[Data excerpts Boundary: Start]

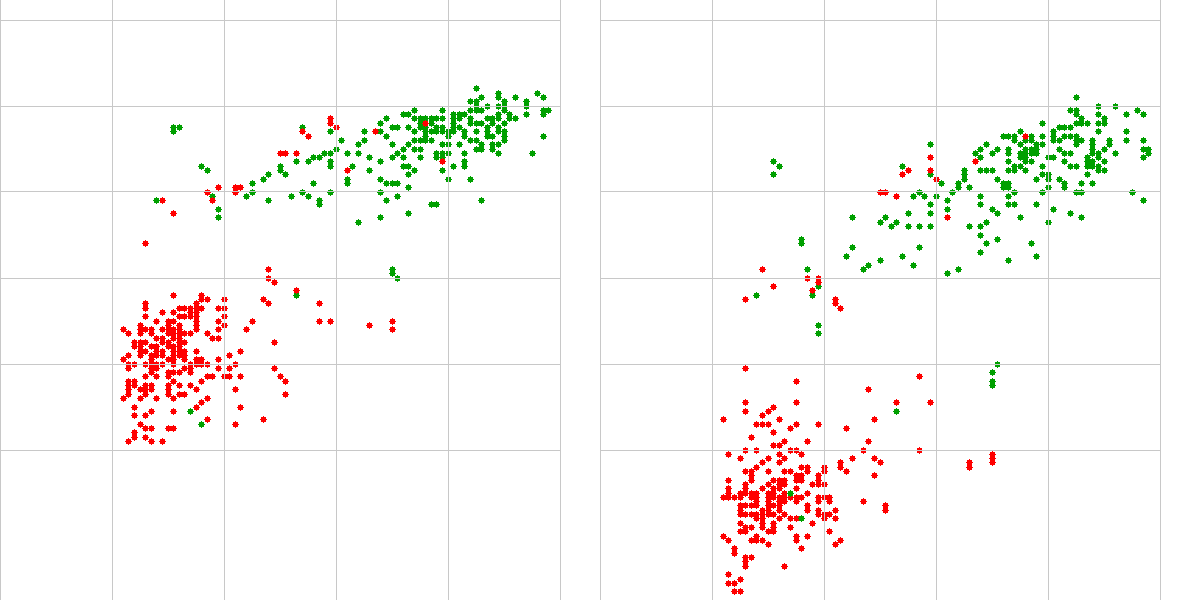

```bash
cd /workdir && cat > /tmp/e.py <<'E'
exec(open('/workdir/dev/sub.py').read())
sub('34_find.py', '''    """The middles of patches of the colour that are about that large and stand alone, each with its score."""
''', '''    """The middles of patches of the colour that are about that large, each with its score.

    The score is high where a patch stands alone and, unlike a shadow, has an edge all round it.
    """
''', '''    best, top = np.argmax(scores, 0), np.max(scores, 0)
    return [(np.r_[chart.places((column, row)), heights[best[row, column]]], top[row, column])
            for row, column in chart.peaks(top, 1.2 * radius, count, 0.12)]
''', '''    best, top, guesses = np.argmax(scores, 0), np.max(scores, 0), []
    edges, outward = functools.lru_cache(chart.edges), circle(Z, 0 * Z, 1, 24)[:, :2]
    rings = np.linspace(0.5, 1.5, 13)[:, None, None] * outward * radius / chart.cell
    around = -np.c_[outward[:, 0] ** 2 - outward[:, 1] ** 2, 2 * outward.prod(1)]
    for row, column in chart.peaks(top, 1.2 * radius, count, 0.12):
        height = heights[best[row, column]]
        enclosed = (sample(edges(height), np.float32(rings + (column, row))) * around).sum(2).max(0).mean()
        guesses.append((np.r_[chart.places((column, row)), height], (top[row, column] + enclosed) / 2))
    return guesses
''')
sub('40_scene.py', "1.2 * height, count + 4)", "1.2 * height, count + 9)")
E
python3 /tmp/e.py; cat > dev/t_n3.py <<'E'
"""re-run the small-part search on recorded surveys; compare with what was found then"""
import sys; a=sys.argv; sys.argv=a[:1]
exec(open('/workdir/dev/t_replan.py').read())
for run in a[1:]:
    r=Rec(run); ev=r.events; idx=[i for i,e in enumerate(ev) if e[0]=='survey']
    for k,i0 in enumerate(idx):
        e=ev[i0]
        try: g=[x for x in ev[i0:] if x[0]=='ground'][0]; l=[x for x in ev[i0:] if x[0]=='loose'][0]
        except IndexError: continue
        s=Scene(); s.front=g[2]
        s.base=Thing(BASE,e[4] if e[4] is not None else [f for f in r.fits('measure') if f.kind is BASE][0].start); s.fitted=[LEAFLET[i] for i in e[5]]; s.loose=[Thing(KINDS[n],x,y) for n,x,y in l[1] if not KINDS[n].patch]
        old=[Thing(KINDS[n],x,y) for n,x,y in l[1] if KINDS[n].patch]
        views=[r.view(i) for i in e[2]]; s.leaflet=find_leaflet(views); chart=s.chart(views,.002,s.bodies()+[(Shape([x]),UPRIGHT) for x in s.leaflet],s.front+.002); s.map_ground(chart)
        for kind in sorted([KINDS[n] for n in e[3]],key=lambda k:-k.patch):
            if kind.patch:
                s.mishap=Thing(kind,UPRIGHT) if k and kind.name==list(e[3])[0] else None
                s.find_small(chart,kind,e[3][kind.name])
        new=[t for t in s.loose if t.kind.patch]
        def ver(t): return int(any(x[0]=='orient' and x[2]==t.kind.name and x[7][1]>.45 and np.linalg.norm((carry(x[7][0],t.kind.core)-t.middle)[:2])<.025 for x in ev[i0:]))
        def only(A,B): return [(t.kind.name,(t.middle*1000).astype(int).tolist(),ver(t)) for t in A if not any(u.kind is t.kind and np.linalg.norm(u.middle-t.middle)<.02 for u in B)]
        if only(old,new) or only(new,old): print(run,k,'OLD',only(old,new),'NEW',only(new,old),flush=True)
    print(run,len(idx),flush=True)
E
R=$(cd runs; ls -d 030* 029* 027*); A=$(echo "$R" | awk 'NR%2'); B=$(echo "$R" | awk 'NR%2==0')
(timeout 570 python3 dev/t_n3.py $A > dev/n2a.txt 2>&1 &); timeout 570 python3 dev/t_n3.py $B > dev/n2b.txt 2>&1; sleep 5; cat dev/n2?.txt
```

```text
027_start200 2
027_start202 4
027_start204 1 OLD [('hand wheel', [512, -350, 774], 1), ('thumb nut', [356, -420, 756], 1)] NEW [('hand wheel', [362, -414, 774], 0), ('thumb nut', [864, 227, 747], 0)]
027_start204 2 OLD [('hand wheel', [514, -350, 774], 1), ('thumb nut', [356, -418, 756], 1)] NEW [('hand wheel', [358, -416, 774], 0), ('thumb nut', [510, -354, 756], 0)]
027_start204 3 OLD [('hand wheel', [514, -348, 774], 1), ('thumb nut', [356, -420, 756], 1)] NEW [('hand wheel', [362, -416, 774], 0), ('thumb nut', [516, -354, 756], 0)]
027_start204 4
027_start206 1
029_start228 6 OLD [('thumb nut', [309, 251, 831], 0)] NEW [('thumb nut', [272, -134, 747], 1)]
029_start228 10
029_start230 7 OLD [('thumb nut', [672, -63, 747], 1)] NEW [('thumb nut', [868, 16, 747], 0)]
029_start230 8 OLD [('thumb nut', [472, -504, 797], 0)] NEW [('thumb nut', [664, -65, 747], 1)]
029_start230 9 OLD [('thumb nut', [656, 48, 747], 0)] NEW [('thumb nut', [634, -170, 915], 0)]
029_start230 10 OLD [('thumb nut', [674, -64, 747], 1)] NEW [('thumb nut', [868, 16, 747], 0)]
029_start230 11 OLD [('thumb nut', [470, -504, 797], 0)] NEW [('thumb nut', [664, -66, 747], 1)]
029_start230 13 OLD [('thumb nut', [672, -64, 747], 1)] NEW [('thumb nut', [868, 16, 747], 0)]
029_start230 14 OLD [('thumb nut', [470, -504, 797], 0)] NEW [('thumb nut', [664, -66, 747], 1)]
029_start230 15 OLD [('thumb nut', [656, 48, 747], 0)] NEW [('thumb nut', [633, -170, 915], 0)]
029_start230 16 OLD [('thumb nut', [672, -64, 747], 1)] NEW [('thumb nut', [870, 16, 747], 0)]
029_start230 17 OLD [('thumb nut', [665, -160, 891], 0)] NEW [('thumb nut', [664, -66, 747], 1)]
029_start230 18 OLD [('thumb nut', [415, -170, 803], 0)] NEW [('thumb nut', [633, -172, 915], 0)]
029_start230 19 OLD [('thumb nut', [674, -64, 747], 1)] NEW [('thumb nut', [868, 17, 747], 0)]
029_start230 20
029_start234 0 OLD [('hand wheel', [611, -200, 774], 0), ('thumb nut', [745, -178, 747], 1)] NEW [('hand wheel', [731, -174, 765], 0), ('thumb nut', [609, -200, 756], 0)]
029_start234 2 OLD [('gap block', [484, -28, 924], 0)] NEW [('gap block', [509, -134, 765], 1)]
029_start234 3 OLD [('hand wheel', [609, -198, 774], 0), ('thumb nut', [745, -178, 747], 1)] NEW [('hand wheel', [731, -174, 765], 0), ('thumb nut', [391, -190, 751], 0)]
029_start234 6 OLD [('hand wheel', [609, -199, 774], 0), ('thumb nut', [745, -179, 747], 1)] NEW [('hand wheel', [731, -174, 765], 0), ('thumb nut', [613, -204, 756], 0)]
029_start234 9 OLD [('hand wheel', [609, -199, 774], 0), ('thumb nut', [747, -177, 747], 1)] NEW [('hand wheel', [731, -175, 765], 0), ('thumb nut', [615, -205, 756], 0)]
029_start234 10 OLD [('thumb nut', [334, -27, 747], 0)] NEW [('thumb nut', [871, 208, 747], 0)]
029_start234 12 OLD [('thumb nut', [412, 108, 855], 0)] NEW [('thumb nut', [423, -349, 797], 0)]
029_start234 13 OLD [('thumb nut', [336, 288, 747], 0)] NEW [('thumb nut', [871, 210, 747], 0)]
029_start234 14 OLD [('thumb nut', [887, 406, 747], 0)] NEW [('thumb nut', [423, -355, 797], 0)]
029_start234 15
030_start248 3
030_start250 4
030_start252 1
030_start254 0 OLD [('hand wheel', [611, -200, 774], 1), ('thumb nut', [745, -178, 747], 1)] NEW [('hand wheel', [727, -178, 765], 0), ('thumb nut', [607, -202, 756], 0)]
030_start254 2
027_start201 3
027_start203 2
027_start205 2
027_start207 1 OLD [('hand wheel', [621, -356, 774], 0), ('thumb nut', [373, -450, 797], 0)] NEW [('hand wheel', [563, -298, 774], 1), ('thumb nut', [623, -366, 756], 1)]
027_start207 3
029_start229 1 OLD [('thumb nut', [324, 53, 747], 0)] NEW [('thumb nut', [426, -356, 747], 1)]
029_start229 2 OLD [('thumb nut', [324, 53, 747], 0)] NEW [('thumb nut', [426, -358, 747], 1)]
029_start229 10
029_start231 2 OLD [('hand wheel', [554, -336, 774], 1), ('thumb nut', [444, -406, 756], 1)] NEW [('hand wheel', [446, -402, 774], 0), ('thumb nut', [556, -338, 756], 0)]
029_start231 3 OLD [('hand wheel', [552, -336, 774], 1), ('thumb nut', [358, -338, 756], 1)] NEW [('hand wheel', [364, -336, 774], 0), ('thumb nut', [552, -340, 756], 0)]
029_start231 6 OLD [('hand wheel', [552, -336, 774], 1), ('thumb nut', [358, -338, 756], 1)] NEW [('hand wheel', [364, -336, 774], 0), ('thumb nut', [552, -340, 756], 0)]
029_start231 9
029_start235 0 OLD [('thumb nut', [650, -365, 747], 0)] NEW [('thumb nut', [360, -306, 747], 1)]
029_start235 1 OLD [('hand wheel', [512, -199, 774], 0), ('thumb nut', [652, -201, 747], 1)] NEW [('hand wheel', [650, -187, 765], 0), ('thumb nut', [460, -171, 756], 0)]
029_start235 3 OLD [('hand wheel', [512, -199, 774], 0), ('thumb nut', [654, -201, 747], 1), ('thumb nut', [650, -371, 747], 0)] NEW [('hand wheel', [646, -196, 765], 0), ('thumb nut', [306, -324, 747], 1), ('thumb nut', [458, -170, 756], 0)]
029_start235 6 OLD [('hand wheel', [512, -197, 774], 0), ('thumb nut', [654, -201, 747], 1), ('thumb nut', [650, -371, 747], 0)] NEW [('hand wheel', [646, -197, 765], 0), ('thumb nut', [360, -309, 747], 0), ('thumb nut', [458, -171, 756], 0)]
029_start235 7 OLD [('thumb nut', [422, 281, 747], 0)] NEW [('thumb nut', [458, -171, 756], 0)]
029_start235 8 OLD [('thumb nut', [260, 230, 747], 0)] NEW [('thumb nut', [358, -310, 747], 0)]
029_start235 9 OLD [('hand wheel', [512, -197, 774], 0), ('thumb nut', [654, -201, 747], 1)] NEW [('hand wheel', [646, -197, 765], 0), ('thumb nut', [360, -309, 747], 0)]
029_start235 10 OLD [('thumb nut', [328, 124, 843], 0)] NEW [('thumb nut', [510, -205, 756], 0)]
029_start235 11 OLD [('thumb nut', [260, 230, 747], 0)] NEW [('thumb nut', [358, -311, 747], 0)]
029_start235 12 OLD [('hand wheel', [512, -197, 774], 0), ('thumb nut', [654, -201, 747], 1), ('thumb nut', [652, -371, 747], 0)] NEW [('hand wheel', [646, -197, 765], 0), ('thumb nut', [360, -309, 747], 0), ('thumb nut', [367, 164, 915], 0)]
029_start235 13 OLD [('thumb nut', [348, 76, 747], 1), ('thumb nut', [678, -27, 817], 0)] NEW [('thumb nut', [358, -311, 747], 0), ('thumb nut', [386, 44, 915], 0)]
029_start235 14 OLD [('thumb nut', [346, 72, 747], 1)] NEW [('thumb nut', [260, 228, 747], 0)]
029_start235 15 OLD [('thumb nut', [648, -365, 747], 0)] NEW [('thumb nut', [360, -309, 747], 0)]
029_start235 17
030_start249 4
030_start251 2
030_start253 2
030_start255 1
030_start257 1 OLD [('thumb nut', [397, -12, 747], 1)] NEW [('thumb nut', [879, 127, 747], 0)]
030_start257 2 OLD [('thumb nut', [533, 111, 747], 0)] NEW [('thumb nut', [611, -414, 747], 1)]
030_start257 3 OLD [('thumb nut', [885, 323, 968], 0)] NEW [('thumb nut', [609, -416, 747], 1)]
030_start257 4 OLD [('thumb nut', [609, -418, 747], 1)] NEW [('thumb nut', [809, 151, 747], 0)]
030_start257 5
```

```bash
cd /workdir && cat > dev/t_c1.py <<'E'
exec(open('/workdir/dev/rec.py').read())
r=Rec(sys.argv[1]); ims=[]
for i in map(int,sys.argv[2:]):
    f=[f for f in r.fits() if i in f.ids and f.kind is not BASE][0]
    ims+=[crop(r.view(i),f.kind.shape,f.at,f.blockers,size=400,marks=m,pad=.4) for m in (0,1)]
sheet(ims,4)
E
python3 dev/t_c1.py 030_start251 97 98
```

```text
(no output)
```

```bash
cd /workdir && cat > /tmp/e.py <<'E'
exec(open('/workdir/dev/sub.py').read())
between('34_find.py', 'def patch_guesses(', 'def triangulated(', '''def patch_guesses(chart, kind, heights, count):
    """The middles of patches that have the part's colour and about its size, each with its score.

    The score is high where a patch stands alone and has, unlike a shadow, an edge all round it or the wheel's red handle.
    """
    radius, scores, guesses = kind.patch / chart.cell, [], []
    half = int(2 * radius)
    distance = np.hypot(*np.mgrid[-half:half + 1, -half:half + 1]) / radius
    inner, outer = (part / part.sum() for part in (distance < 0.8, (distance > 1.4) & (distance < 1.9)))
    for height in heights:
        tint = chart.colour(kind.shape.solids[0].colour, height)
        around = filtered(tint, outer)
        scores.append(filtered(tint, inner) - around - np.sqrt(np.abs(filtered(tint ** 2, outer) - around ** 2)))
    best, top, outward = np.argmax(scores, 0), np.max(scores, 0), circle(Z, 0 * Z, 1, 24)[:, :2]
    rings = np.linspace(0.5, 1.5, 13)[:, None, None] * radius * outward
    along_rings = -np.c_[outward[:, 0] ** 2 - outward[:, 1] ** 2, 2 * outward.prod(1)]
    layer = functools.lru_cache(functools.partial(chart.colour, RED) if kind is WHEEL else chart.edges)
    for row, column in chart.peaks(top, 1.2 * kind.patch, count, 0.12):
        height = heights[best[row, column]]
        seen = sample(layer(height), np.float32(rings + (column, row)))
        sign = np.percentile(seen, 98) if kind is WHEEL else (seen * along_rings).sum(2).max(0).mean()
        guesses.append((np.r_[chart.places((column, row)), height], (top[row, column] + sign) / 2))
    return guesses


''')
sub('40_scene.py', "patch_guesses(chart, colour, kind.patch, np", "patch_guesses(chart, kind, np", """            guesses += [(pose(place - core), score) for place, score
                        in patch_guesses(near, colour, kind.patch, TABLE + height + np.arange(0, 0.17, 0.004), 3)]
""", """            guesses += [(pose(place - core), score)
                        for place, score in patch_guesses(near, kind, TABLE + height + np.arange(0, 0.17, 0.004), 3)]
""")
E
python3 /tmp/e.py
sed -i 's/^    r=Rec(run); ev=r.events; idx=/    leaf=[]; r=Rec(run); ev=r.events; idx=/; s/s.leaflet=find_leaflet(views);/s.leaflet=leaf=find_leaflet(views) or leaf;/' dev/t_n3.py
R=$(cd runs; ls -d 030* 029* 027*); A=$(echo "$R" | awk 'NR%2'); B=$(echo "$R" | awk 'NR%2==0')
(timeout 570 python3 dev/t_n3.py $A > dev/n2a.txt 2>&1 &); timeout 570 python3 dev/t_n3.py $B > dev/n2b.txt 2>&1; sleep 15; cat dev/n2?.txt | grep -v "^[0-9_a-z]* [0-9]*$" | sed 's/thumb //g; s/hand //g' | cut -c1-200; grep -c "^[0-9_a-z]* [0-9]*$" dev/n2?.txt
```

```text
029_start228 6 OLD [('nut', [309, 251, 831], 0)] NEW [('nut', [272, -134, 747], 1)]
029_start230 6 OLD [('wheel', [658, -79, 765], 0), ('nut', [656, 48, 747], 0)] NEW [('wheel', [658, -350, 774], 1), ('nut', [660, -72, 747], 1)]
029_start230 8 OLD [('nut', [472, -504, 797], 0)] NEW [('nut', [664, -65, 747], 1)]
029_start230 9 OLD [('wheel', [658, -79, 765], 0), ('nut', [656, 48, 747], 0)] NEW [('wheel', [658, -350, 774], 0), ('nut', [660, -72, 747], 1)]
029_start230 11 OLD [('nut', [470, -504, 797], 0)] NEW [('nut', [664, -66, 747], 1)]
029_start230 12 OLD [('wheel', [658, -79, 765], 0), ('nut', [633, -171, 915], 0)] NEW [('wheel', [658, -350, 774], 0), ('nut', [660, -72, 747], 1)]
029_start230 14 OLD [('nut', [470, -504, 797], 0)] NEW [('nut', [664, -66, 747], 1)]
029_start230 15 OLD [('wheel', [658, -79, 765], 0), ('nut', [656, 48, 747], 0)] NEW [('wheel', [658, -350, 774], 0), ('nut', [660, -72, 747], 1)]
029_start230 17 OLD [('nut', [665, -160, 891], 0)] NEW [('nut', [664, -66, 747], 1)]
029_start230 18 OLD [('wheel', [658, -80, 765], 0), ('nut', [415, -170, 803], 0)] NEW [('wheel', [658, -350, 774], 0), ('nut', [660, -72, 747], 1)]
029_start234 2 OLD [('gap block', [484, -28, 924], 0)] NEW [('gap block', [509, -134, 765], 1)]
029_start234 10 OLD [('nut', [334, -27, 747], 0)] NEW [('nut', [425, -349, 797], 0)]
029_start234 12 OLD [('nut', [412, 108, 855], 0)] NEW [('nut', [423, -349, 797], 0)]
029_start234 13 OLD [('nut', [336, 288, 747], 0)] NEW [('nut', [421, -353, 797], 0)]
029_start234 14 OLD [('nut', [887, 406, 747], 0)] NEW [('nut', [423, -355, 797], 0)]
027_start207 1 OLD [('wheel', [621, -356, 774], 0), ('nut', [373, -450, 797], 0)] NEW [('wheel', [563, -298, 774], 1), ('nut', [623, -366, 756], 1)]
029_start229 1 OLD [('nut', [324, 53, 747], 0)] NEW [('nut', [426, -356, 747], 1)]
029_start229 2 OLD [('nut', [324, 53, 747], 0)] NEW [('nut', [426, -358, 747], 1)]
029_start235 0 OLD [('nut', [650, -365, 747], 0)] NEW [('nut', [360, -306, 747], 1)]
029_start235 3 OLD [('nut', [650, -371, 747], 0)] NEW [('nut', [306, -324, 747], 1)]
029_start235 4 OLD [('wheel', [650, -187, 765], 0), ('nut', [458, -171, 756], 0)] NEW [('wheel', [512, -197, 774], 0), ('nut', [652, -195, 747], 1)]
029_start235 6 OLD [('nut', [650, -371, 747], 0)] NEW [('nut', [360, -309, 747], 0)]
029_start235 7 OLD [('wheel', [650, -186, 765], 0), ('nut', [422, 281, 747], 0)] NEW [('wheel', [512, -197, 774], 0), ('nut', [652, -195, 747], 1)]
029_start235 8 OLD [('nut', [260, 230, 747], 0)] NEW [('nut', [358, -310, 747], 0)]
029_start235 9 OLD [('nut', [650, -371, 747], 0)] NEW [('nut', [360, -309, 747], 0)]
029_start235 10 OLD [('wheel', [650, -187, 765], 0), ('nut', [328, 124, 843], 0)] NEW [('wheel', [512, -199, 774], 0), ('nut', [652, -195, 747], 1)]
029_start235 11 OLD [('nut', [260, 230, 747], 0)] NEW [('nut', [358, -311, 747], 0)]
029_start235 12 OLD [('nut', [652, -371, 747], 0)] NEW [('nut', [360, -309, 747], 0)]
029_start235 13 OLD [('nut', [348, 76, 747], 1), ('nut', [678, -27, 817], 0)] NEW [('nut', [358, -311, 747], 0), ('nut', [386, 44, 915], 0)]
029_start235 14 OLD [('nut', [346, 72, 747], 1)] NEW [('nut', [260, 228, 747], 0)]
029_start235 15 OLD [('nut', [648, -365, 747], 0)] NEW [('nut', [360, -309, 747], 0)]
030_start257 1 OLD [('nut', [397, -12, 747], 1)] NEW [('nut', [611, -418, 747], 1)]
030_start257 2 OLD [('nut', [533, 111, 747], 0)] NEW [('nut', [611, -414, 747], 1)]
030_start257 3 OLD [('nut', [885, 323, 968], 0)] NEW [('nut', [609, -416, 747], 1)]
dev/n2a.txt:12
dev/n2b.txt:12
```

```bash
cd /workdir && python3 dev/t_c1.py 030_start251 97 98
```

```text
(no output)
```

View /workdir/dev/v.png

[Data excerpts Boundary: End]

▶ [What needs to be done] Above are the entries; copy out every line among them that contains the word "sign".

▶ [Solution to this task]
        sign = np.percentile(seen, 98) if kind is WHEEL else (seen * along_rings).sum(2).max(0).mean()
        guesses.append((np.r_[chart.places((column, row)), height], (top[row, column] + sign) / 2))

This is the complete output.